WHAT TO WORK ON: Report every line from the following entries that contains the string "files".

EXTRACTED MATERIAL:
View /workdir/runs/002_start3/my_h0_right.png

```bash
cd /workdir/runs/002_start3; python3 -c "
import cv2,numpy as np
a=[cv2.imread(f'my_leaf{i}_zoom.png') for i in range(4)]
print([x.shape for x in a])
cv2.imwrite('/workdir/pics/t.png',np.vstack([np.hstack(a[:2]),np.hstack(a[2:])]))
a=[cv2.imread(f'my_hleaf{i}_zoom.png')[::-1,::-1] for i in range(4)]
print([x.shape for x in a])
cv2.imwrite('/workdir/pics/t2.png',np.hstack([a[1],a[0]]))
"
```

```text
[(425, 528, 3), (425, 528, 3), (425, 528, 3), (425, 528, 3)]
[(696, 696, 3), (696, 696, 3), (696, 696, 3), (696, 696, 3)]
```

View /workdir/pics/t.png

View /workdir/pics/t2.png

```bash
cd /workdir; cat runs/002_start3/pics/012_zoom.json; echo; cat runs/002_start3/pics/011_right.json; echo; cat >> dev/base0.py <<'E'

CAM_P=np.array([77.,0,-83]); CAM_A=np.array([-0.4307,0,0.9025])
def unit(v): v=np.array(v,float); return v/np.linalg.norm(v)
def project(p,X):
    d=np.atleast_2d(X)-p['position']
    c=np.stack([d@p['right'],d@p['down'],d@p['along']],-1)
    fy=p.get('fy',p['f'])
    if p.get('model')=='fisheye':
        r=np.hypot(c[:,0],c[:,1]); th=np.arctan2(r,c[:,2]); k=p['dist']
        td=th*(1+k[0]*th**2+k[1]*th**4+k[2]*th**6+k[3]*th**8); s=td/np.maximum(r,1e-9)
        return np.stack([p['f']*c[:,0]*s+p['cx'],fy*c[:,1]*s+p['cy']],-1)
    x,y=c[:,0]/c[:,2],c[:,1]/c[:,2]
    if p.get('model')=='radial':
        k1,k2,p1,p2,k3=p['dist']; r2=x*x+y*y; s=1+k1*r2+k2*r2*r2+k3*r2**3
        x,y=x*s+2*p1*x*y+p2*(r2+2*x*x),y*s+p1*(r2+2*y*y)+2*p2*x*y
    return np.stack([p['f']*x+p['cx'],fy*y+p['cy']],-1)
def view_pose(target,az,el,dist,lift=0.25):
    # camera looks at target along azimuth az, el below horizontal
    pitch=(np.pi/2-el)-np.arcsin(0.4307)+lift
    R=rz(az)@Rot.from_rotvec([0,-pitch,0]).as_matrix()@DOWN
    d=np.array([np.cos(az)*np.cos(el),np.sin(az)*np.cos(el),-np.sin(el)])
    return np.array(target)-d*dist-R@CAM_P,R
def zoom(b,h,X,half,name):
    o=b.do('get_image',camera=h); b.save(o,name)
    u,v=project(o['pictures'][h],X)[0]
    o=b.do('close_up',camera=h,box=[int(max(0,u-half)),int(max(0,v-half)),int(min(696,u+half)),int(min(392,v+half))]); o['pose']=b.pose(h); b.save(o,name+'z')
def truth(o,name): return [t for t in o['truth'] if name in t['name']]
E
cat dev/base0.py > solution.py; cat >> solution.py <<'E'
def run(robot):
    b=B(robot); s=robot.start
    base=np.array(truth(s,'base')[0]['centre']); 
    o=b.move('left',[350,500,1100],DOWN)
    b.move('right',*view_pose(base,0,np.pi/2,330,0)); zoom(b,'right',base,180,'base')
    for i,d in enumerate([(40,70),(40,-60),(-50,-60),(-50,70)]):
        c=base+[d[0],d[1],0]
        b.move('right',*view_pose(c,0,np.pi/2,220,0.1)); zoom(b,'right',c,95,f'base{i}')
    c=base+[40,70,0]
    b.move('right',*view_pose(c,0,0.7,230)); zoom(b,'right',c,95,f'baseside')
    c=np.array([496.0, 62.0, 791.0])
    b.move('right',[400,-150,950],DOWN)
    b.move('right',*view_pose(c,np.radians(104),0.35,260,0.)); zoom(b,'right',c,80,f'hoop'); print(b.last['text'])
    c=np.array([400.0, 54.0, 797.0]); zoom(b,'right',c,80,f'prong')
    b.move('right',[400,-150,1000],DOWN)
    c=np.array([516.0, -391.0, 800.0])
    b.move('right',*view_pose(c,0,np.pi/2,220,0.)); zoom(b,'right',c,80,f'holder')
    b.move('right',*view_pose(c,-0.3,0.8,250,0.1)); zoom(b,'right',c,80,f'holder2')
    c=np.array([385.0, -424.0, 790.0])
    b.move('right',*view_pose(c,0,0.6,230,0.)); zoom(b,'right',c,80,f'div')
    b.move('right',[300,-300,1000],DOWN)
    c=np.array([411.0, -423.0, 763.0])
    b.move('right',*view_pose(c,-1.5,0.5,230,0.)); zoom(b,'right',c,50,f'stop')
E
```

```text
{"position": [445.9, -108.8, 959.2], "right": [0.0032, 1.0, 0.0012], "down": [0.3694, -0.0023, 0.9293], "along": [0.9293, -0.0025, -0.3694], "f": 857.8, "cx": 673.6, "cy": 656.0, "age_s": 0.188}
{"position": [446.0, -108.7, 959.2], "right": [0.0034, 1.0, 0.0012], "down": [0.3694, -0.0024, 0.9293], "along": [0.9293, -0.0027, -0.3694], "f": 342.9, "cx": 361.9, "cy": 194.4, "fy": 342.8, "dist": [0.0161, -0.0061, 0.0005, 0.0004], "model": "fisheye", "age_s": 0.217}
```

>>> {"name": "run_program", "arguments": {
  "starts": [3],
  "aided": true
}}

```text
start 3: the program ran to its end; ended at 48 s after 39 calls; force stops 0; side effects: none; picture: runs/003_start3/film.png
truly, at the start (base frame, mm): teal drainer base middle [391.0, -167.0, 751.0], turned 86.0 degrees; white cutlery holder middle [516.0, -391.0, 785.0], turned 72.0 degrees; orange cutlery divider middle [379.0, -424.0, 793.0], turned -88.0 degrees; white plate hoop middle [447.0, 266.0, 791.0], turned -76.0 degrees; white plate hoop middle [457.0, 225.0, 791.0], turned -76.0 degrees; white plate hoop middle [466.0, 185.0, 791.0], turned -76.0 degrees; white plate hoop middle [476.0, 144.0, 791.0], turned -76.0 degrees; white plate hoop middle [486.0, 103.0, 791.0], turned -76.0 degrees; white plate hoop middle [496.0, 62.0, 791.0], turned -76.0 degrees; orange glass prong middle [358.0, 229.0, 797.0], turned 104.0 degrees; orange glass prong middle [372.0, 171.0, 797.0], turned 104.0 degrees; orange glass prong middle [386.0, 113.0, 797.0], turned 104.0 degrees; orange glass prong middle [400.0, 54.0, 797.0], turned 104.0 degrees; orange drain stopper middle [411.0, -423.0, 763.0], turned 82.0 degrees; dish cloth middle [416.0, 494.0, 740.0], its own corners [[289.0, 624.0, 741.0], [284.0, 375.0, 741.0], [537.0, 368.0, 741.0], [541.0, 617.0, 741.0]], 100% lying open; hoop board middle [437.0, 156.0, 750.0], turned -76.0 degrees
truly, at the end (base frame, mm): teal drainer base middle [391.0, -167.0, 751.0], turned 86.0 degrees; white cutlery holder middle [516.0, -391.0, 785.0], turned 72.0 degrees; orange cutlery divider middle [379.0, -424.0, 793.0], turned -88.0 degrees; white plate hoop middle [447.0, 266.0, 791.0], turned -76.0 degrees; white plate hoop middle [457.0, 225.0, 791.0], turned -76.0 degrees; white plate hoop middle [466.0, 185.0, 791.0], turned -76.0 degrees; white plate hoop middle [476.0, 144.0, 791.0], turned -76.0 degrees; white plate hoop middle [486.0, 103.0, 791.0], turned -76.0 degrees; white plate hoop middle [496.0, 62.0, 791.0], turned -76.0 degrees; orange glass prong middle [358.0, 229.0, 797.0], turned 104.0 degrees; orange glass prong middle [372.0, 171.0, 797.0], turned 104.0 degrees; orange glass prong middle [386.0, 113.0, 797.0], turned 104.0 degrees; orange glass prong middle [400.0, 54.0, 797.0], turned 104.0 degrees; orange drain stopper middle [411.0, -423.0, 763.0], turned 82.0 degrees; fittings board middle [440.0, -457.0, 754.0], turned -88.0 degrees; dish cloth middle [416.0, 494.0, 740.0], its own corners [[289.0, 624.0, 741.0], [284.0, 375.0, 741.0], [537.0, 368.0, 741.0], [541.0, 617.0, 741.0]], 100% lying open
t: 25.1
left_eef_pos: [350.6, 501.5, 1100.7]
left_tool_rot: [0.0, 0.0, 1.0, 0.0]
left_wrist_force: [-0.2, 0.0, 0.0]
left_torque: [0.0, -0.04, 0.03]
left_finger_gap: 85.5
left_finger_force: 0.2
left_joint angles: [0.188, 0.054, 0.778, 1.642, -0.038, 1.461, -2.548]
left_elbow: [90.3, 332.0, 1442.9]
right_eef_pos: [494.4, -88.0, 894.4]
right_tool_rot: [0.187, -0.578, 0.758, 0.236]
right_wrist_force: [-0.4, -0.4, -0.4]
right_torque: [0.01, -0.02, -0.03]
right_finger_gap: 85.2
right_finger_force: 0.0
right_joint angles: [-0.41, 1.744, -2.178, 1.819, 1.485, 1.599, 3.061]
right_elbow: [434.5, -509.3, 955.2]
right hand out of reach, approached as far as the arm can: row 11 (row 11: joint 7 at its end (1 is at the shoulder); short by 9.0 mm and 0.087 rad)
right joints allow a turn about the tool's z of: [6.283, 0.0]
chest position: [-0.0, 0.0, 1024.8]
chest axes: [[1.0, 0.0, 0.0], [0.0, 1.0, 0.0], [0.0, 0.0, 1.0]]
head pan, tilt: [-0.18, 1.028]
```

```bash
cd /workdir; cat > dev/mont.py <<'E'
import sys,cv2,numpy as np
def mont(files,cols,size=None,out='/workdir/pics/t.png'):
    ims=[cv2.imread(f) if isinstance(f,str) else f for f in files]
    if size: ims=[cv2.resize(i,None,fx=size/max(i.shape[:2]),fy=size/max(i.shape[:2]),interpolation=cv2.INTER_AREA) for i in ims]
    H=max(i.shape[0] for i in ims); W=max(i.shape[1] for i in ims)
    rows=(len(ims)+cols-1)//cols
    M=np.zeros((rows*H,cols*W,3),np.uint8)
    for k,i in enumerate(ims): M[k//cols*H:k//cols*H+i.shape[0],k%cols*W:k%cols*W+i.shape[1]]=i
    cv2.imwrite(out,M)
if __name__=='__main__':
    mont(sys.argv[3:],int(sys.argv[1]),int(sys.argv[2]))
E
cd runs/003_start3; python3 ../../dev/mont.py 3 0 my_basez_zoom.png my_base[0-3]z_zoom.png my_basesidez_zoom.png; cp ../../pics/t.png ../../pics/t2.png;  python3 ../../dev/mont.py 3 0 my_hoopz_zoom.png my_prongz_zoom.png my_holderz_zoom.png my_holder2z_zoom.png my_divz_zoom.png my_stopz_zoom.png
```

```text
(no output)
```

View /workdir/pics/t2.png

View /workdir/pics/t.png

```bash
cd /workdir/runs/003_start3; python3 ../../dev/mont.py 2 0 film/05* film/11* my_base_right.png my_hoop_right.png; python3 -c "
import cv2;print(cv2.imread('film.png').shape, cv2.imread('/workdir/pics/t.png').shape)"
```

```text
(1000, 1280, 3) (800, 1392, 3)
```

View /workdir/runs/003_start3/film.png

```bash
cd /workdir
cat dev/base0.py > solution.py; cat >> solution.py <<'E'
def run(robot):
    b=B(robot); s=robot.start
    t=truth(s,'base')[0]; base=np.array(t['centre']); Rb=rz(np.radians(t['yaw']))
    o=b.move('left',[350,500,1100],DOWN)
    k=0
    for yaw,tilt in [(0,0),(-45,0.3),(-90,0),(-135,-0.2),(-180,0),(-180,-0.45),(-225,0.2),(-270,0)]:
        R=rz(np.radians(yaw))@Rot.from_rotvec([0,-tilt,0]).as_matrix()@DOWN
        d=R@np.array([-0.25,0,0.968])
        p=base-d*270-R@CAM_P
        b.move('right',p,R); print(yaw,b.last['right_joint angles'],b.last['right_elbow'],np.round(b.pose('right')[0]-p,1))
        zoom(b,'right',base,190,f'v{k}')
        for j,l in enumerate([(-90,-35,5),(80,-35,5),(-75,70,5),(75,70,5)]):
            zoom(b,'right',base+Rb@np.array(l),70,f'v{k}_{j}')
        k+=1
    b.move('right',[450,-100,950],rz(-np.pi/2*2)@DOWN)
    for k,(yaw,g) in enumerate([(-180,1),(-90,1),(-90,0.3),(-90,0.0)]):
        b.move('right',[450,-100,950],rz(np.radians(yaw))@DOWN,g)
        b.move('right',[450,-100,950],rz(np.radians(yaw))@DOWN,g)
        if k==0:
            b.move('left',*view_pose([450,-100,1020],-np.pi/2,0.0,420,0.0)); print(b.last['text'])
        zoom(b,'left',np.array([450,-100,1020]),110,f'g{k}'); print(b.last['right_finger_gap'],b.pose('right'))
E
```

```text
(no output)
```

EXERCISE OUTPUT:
def mont(files,cols,size=None,out='/workdir/pics/t.png'):
    ims=[cv2.imread(f) if isinstance(f,str) else f for f in files]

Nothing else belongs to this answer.